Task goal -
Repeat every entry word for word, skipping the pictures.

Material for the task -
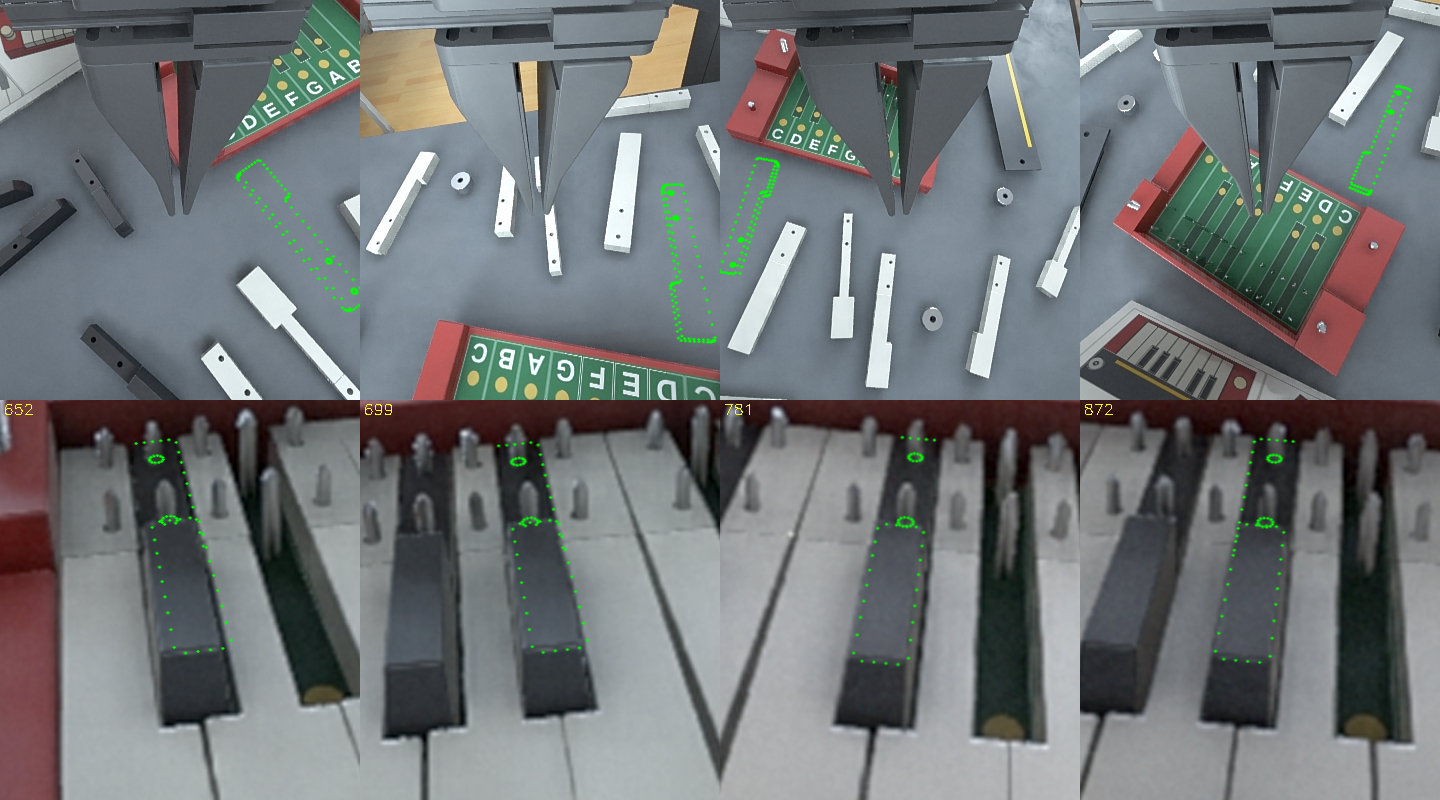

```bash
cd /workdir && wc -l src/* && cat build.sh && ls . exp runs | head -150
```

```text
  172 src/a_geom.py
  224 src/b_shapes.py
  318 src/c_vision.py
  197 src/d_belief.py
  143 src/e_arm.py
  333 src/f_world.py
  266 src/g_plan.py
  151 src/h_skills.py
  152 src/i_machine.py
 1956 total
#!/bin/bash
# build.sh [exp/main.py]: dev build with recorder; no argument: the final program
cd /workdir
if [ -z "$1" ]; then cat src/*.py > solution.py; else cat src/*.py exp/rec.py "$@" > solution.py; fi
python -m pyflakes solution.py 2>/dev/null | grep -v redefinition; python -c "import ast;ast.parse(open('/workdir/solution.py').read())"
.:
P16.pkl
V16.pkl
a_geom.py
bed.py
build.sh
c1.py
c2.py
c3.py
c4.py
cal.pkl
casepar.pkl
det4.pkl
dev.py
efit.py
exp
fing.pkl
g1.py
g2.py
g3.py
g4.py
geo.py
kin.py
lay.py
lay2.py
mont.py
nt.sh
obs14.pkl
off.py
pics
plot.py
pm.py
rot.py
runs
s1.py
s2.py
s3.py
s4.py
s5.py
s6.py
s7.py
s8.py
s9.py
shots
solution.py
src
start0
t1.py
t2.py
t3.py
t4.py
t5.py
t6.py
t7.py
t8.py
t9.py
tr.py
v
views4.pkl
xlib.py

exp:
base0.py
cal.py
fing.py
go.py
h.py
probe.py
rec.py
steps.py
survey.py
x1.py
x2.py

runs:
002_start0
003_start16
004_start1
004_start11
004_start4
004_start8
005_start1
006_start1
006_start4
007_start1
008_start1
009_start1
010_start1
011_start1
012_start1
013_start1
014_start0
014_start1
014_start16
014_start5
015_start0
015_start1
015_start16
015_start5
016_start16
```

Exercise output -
```bash
cd /workdir && wc -l src/* && cat build.sh && ls . exp runs | head -150
```

```text
  172 src/a_geom.py
  224 src/b_shapes.py
  318 src/c_vision.py
  197 src/d_belief.py
  143 src/e_arm.py
  333 src/f_world.py
  266 src/g_plan.py
  151 src/h_skills.py
  152 src/i_machine.py
 1956 total
#!/bin/bash
# build.sh [exp/main.py]: dev build with recorder; no argument: the final program
cd /workdir
if [ -z "$1" ]; then cat src/*.py > solution.py; else cat src/*.py exp/rec.py "$@" > solution.py; fi
python -m pyflakes solution.py 2>/dev/null | grep -v redefinition; python -c "import ast;ast.parse(open('/workdir/solution.py').read())"
.:
P16.pkl
V16.pkl
a_geom.py
bed.py
build.sh
c1.py
c2.py
c3.py
c4.py
cal.pkl
casepar.pkl
det4.pkl
dev.py
efit.py
exp
fing.pkl
g1.py
g2.py
g3.py
g4.py
geo.py
kin.py
lay.py
lay2.py
mont.py
nt.sh
obs14.pkl
off.py
pics
plot.py
pm.py
rot.py
runs
s1.py
s2.py
s3.py
s4.py
s5.py
s6.py
s7.py
s8.py
s9.py
shots
solution.py
src
start0
t1.py
t2.py
t3.py
t4.py
t5.py
t6.py
t7.py
t8.py
t9.py
tr.py
v
views4.pkl
xlib.py

exp:
base0.py
cal.py
fing.py
go.py
h.py
probe.py
rec.py
steps.py
survey.py
x1.py
x2.py

runs:
002_start0
003_start16
004_start1
004_start11
004_start4
004_start8
005_start1
006_start1
006_start4
007_start1
008_start1
009_start1
010_start1
011_start1
012_start1
013_start1
014_start0
014_start1
014_start16
014_start5
015_start0
015_start1
015_start16
015_start5
016_start16
```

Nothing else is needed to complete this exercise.